God, seeing and toil and groan,
Both took pity he thought fit to intervene,
"Rejoice, I t'inscris in my book,
Go, I grant you ten more years to live."

between two flashes of lucidity, I thank George for Chelon these verses by the hand and took the granny to take her to another world than where we were confined, where compressed air if we prevented She was breathing ... my pearl, my goddess, my neighbor dormitory, the little old native of Kabylia. She kept her coquetry youth, beautiful silver jewelry that bewitch and give it an air of youth, naive and beautiful as an apple. I imagined in a dream, a young girl in his home province ... It was due to turn heads ... So many questions to which I could not answer ... In singles outstanding!

me finish grind the spirit of dithering over possible ... I had to accompany him to that other world, our paradise ... To us, if it is futile! Forget this nightmare, join our steps towards a better world full of hope, away from the horror in which heads and feet bound, we were! I held him tight against me, my love, my little artichoke ... She was hot, so hot I had loved in those moments, the peel off, and my mother let me sway to the whims of her charms and forgetting chastity and temperance.

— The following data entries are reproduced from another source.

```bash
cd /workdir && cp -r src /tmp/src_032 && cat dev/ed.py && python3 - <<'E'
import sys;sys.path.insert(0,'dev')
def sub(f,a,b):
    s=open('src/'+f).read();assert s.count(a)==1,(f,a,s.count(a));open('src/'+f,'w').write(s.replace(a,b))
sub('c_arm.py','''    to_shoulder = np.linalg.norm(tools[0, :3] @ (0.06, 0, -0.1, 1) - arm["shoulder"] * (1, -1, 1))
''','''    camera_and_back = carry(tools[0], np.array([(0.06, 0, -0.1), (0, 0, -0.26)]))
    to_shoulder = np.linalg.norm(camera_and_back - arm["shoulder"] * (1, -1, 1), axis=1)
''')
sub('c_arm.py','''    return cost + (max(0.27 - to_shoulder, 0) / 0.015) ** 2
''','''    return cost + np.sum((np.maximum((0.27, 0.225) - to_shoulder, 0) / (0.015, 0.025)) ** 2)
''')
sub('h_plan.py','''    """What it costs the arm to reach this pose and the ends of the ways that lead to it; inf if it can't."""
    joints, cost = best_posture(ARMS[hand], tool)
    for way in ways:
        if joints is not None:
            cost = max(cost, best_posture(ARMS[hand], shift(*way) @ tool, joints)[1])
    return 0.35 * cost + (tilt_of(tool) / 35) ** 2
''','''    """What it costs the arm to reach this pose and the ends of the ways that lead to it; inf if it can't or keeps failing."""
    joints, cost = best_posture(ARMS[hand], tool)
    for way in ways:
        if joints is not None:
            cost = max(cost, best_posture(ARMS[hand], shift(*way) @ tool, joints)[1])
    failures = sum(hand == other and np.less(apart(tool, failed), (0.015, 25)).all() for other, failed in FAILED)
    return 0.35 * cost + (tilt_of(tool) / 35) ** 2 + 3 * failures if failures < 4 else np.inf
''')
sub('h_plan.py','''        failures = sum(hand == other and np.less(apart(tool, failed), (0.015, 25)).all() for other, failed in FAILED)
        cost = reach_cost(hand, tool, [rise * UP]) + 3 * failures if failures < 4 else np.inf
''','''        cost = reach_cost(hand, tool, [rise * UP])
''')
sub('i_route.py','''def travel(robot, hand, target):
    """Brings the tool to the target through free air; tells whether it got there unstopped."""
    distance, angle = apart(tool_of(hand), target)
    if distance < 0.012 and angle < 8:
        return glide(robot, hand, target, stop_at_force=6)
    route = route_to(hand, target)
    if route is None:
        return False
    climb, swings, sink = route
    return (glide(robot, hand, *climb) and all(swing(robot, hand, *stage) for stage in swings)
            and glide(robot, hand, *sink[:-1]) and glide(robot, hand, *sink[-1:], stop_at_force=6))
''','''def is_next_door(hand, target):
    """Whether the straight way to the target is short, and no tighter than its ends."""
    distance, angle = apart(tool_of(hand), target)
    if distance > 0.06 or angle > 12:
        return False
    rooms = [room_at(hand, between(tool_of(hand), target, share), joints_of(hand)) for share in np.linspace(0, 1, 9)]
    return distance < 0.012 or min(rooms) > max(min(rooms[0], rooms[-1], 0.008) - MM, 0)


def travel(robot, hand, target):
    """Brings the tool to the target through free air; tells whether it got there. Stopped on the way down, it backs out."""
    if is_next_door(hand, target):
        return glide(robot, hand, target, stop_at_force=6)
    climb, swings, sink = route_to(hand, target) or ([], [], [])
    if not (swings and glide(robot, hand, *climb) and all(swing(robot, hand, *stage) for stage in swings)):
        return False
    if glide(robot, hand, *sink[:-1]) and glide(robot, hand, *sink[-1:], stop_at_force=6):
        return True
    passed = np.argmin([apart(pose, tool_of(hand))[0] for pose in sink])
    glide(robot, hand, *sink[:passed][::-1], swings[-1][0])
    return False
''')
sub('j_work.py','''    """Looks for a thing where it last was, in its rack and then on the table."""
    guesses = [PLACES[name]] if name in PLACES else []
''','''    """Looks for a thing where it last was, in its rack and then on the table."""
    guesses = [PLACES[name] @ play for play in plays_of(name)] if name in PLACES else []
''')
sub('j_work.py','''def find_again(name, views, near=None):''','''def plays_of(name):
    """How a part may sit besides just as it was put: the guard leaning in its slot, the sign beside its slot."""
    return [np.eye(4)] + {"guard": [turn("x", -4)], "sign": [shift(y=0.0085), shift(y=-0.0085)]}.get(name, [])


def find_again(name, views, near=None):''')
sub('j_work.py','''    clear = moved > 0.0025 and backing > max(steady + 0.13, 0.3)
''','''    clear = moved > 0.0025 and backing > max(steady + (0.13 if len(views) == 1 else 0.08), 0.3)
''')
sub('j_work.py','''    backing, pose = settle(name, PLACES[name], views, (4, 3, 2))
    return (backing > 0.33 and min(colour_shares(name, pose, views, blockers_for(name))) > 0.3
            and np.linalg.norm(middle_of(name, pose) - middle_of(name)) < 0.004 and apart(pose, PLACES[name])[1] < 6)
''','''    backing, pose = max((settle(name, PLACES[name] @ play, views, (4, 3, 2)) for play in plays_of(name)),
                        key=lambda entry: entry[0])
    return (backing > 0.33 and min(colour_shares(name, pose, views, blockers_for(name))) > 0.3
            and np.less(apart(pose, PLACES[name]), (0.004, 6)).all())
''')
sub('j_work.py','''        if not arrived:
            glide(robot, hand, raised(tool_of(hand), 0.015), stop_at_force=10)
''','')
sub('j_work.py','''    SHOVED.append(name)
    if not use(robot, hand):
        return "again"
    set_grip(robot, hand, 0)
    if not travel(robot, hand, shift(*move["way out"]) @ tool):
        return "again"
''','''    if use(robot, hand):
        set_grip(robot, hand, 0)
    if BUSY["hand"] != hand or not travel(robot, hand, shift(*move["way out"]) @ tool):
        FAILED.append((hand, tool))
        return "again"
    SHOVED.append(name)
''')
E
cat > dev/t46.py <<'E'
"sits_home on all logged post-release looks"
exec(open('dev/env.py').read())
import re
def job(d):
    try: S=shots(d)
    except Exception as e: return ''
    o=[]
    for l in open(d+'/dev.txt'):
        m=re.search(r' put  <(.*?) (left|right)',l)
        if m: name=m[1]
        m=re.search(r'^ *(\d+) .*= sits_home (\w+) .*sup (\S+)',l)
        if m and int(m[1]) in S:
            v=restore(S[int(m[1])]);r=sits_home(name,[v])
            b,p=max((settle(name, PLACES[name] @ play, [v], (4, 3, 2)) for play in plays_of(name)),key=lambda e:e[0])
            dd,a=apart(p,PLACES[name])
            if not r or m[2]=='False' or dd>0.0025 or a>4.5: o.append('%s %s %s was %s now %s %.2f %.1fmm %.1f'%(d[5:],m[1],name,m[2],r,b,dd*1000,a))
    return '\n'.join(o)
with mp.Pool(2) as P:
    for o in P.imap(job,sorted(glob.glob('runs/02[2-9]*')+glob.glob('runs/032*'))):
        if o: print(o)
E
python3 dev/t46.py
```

It was only dreaming ... The supporters came to surface, power and money! We huddled louder, the better we like it, but also resist the monarchy shifted oh, this symbol CAC 40 stinking money.

It was there before us ... So high, so great that we could see that his white coat! Nurses or prison guard, everything depended on the times ... Robust as a reindeer, flying hair, the hairdresser was not to be part of his knowledge, even for those more intimate, I think!

In his monotone, we threw a big hello ... Nothing really fraternal, so cold! Sorry to bother you good people (hypocrite Judas, I thought), but the humidity falls, I had no voice to answer him qu'abdiquer was not my forte ... We followed the pseudo-caid caregiver, which in our mouths and did not care passionately deliver buttocks and went back to piquouses mouths and pellets of all kinds.

Next
tracking or monitoring the following ... Was it so important? As still having some notion of space and time, we poor devils sore, injured, tired, hurt by this dog's life! Were we in this mess, half-buried for ages or only one year ... Who knows! Unfortunately we had no response.

The shelves of our rooms, we could hear the many sounds of the teeming life outside ... as much or more than the mob that was brewing. France and the industrious worker was on strike, fighting for preserve its rights! The "Little King" trembled at the top of his ejection seat ...

I approached my beautiful, told her: "Look Grandma, nothing is dead ... they live ... Everything moves" ... What does Should we not do, waiting, hoping that before the blueberries grow back?

And we were simple contemplation, no enjoyment, bundled up in our canvas that serves as a straitjacket, not to take the bottle and good times ... Only likely to be the sole obsession that tears us apart inside ... Living, found that freedom than ourselves in our life, had buried in shame, clumsiness or weakness ... We finally find the world of the living and not around an arbor, but a table, surrounded by friends to eat all we profiteroles!

Ranger ... as if to forget our bad memories! In the dusty corner, where he never arise trace our fingers, library closed forever.

Forget ... reborn one day! Medium would I, could I donations hidden shameful ... dare bring to our simple stage directions great theater of life!